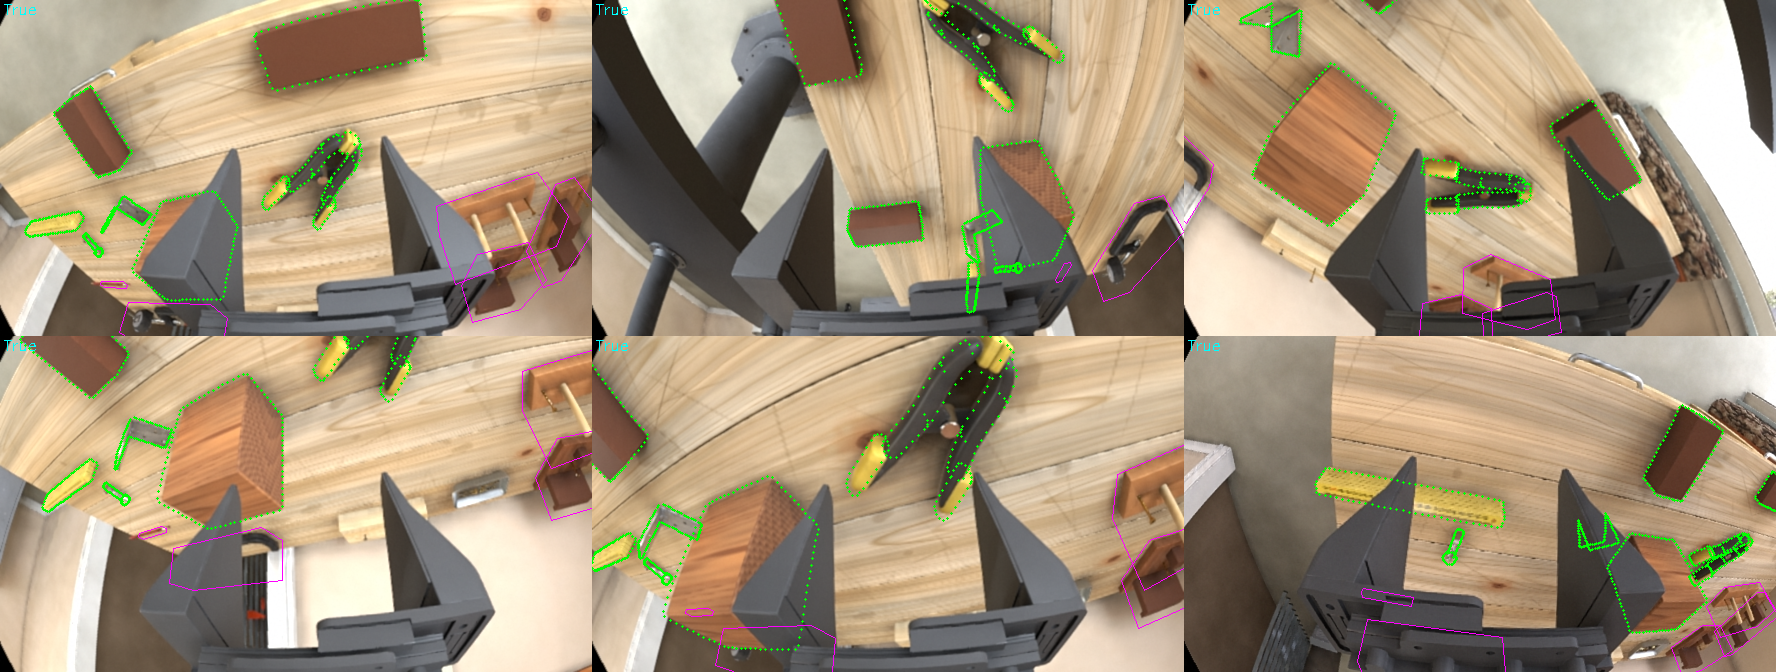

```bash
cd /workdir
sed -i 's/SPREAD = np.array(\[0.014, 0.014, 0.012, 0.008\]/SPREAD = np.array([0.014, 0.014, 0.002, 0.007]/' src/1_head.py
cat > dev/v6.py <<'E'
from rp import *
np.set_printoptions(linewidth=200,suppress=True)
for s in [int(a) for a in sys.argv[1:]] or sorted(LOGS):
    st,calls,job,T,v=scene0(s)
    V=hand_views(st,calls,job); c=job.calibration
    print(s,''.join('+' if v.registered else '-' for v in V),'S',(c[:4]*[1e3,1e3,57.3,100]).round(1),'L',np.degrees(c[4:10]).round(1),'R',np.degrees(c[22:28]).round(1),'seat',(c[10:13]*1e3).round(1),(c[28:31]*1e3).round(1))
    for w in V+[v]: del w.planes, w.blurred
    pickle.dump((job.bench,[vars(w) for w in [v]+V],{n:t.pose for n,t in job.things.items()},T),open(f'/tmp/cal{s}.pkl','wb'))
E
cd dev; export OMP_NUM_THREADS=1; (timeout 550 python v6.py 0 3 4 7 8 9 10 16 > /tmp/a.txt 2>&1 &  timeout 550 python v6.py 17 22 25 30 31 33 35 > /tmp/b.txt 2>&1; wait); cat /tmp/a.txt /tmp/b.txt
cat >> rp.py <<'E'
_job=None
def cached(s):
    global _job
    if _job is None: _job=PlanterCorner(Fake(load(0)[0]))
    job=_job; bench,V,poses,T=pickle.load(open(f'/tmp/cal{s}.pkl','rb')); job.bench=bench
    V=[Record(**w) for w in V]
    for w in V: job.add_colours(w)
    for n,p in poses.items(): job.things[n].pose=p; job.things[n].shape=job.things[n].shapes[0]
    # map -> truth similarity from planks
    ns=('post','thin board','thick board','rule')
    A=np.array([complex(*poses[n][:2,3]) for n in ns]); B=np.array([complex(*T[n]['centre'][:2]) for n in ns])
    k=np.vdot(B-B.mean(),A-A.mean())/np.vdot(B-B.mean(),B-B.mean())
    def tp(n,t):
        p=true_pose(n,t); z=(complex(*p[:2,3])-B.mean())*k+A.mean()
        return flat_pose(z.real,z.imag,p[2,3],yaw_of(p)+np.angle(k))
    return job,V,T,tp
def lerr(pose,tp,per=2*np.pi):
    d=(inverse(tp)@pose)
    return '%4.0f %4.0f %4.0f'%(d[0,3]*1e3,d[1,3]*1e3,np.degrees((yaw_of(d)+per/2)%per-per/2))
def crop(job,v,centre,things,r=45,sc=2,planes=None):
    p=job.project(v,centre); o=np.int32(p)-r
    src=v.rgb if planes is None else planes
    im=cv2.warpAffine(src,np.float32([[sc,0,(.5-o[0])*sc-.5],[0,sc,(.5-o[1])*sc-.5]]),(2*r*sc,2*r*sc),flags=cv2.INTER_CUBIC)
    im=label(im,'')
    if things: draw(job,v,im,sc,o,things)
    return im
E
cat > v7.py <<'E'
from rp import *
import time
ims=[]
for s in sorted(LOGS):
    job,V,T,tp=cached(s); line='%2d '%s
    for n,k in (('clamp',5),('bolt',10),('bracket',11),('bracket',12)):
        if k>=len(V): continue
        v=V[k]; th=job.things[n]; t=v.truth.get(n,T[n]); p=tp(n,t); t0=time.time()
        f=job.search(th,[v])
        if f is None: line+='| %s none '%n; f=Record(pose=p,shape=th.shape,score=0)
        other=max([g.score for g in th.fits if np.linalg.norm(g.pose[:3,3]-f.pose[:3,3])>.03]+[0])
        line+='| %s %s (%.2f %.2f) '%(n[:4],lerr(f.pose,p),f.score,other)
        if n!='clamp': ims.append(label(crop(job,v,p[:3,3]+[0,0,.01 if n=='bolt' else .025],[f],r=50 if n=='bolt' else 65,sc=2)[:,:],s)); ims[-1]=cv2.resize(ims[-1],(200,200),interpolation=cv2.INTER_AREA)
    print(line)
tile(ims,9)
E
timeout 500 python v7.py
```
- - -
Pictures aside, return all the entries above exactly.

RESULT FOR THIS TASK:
```bash
cd /workdir
sed -i 's/SPREAD = np.array(\[0.014, 0.014, 0.012, 0.008\]/SPREAD = np.array([0.014, 0.014, 0.002, 0.007]/' src/1_head.py
cat > dev/v6.py <<'E'
from rp import *
np.set_printoptions(linewidth=200,suppress=True)
for s in [int(a) for a in sys.argv[1:]] or sorted(LOGS):
    st,calls,job,T,v=scene0(s)
    V=hand_views(st,calls,job); c=job.calibration
    print(s,''.join('+' if v.registered else '-' for v in V),'S',(c[:4]*[1e3,1e3,57.3,100]).round(1),'L',np.degrees(c[4:10]).round(1),'R',np.degrees(c[22:28]).round(1),'seat',(c[10:13]*1e3).round(1),(c[28:31]*1e3).round(1))
    for w in V+[v]: del w.planes, w.blurred
    pickle.dump((job.bench,[vars(w) for w in [v]+V],{n:t.pose for n,t in job.things.items()},T),open(f'/tmp/cal{s}.pkl','wb'))
E
cd dev; export OMP_NUM_THREADS=1; (timeout 550 python v6.py 0 3 4 7 8 9 10 16 > /tmp/a.txt 2>&1 &  timeout 550 python v6.py 17 22 25 30 31 33 35 > /tmp/b.txt 2>&1; wait); cat /tmp/a.txt /tmp/b.txt
cat >> rp.py <<'E'
_job=None
def cached(s):
    global _job
    if _job is None: _job=PlanterCorner(Fake(load(0)[0]))
    job=_job; bench,V,poses,T=pickle.load(open(f'/tmp/cal{s}.pkl','rb')); job.bench=bench
    V=[Record(**w) for w in V]
    for w in V: job.add_colours(w)
    for n,p in poses.items(): job.things[n].pose=p; job.things[n].shape=job.things[n].shapes[0]
    # map -> truth similarity from planks
    ns=('post','thin board','thick board','rule')
    A=np.array([complex(*poses[n][:2,3]) for n in ns]); B=np.array([complex(*T[n]['centre'][:2]) for n in ns])
    k=np.vdot(B-B.mean(),A-A.mean())/np.vdot(B-B.mean(),B-B.mean())
    def tp(n,t):
        p=true_pose(n,t); z=(complex(*p[:2,3])-B.mean())*k+A.mean()
        return flat_pose(z.real,z.imag,p[2,3],yaw_of(p)+np.angle(k))
    return job,V,T,tp
def lerr(pose,tp,per=2*np.pi):
    d=(inverse(tp)@pose)
    return '%4.0f %4.0f %4.0f'%(d[0,3]*1e3,d[1,3]*1e3,np.degrees((yaw_of(d)+per/2)%per-per/2))
def crop(job,v,centre,things,r=45,sc=2,planes=None):
    p=job.project(v,centre); o=np.int32(p)-r
    src=v.rgb if planes is None else planes
    im=cv2.warpAffine(src,np.float32([[sc,0,(.5-o[0])*sc-.5],[0,sc,(.5-o[1])*sc-.5]]),(2*r*sc,2*r*sc),flags=cv2.INTER_CUBIC)
    im=label(im,'')
    if things: draw(job,v,im,sc,o,things)
    return im
E
cat > v7.py <<'E'
from rp import *
import time
ims=[]
for s in sorted(LOGS):
    job,V,T,tp=cached(s); line='%2d '%s
    for n,k in (('clamp',5),('bolt',10),('bracket',11),('bracket',12)):
        if k>=len(V): continue
        v=V[k]; th=job.things[n]; t=v.truth.get(n,T[n]); p=tp(n,t); t0=time.time()
        f=job.search(th,[v])
        if f is None: line+='| %s none '%n; f=Record(pose=p,shape=th.shape,score=0)
        other=max([g.score for g in th.fits if np.linalg.norm(g.pose[:3,3]-f.pose[:3,3])>.03]+[0])
        line+='| %s %s (%.2f %.2f) '%(n[:4],lerr(f.pose,p),f.score,other)
        if n!='clamp': ims.append(label(crop(job,v,p[:3,3]+[0,0,.01 if n=='bolt' else .025],[f],r=50 if n=='bolt' else 65,sc=2)[:,:],s)); ims[-1]=cv2.resize(ims[-1],(200,200),interpolation=cv2.INTER_AREA)
    print(line)
tile(ims,9)
E
timeout 500 python v7.py
```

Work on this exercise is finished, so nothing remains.